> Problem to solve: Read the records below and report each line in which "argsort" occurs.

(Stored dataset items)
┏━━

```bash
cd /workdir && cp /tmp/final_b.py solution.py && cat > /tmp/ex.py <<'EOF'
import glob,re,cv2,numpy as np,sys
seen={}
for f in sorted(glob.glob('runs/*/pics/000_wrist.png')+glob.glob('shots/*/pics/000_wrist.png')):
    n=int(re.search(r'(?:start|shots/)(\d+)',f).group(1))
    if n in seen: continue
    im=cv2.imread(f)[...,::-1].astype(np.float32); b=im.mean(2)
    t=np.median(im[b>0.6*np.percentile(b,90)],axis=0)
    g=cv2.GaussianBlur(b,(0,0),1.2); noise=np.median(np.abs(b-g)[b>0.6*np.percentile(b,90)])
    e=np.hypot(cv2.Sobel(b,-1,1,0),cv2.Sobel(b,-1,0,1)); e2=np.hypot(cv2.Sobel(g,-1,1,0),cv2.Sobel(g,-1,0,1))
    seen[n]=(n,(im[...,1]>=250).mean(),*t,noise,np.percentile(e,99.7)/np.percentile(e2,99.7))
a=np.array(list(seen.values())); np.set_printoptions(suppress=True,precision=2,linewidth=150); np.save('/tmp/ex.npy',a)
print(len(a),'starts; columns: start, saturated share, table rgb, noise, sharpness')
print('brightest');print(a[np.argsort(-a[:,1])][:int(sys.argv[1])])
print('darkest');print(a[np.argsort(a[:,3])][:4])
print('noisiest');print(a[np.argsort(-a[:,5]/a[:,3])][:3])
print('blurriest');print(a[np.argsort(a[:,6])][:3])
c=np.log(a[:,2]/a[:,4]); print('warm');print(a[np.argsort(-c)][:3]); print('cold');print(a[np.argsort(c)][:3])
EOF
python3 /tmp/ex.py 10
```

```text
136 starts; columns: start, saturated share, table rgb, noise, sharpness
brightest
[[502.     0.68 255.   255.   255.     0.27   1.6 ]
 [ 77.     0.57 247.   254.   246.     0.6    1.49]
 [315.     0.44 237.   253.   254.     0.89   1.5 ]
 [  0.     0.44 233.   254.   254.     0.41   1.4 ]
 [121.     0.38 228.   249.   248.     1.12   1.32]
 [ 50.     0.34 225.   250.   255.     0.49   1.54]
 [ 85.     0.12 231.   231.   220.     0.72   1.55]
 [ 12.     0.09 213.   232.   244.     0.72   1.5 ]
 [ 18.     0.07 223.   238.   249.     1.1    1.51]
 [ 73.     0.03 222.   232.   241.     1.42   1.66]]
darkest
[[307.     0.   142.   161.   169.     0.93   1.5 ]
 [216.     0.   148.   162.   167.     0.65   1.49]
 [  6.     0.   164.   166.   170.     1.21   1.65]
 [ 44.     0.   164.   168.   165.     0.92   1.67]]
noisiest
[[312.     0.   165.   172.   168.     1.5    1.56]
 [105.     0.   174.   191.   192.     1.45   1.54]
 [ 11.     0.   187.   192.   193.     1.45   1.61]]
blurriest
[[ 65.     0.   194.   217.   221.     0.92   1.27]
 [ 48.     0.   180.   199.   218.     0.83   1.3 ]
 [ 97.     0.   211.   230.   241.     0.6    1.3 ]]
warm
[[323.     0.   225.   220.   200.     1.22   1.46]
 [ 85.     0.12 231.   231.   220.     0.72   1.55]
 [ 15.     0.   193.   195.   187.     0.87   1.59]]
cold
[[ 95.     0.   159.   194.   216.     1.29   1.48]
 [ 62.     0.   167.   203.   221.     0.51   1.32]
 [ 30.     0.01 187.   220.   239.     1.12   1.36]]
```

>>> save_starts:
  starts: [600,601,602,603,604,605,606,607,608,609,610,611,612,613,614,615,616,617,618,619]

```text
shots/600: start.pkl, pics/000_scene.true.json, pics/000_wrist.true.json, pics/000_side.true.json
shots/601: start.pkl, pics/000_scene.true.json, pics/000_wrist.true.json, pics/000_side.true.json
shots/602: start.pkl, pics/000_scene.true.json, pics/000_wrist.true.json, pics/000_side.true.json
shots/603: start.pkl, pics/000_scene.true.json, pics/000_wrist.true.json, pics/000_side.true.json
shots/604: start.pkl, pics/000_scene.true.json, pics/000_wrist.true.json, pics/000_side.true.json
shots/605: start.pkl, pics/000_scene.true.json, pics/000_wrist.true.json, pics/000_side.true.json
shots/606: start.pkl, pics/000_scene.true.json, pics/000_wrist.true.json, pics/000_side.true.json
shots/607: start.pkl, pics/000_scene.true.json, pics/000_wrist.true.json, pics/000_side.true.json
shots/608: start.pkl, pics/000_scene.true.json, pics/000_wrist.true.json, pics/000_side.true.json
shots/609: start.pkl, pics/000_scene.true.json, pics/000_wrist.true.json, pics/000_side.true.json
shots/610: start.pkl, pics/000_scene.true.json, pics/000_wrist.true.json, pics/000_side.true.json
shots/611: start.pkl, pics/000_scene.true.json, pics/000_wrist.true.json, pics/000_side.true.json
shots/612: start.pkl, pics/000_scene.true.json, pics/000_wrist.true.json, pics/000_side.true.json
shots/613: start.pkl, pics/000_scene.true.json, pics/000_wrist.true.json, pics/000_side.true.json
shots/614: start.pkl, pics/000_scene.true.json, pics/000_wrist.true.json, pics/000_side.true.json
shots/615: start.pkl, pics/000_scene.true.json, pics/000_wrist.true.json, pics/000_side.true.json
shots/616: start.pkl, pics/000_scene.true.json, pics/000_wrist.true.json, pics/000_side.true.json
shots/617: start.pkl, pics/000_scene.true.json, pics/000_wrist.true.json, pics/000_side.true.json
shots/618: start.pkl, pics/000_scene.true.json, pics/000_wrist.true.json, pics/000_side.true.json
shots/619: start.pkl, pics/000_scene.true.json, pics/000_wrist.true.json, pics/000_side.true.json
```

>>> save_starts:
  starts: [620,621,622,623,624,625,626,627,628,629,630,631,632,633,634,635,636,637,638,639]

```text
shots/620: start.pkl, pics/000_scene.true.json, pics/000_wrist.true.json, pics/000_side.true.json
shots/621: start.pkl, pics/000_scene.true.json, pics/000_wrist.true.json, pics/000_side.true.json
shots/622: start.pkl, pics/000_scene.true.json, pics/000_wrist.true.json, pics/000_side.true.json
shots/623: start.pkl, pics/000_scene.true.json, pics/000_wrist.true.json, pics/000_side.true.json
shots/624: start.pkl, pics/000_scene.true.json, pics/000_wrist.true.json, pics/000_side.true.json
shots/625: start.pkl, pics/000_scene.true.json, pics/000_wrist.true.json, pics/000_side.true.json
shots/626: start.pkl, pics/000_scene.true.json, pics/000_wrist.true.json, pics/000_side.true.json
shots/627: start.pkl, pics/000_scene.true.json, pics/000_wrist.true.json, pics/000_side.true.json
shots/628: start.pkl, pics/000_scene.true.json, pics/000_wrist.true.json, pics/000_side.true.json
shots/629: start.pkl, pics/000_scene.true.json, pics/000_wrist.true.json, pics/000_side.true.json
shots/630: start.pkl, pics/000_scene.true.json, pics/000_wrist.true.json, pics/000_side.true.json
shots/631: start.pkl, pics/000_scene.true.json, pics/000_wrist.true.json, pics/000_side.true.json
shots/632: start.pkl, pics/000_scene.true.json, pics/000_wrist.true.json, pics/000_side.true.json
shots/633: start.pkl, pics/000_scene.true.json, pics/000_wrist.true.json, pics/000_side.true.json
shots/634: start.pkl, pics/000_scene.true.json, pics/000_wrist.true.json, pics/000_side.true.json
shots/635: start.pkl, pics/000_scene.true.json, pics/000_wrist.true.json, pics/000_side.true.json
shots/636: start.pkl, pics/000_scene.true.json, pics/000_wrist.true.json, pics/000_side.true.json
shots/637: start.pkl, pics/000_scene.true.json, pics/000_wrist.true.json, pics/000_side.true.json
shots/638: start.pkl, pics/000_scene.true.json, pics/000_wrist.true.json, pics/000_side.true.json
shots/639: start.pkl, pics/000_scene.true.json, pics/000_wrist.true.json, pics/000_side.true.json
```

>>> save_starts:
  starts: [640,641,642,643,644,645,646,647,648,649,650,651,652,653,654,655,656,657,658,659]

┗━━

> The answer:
print('brightest');print(a[np.argsort(-a[:,1])][:int(sys.argv[1])])
print('darkest');print(a[np.argsort(a[:,3])][:4])
print('noisiest');print(a[np.argsort(-a[:,5]/a[:,3])][:3])
print('blurriest');print(a[np.argsort(a[:,6])][:3])
c=np.log(a[:,2]/a[:,4]); print('warm');print(a[np.argsort(-c)][:3]); print('cold');print(a[np.argsort(c)][:3])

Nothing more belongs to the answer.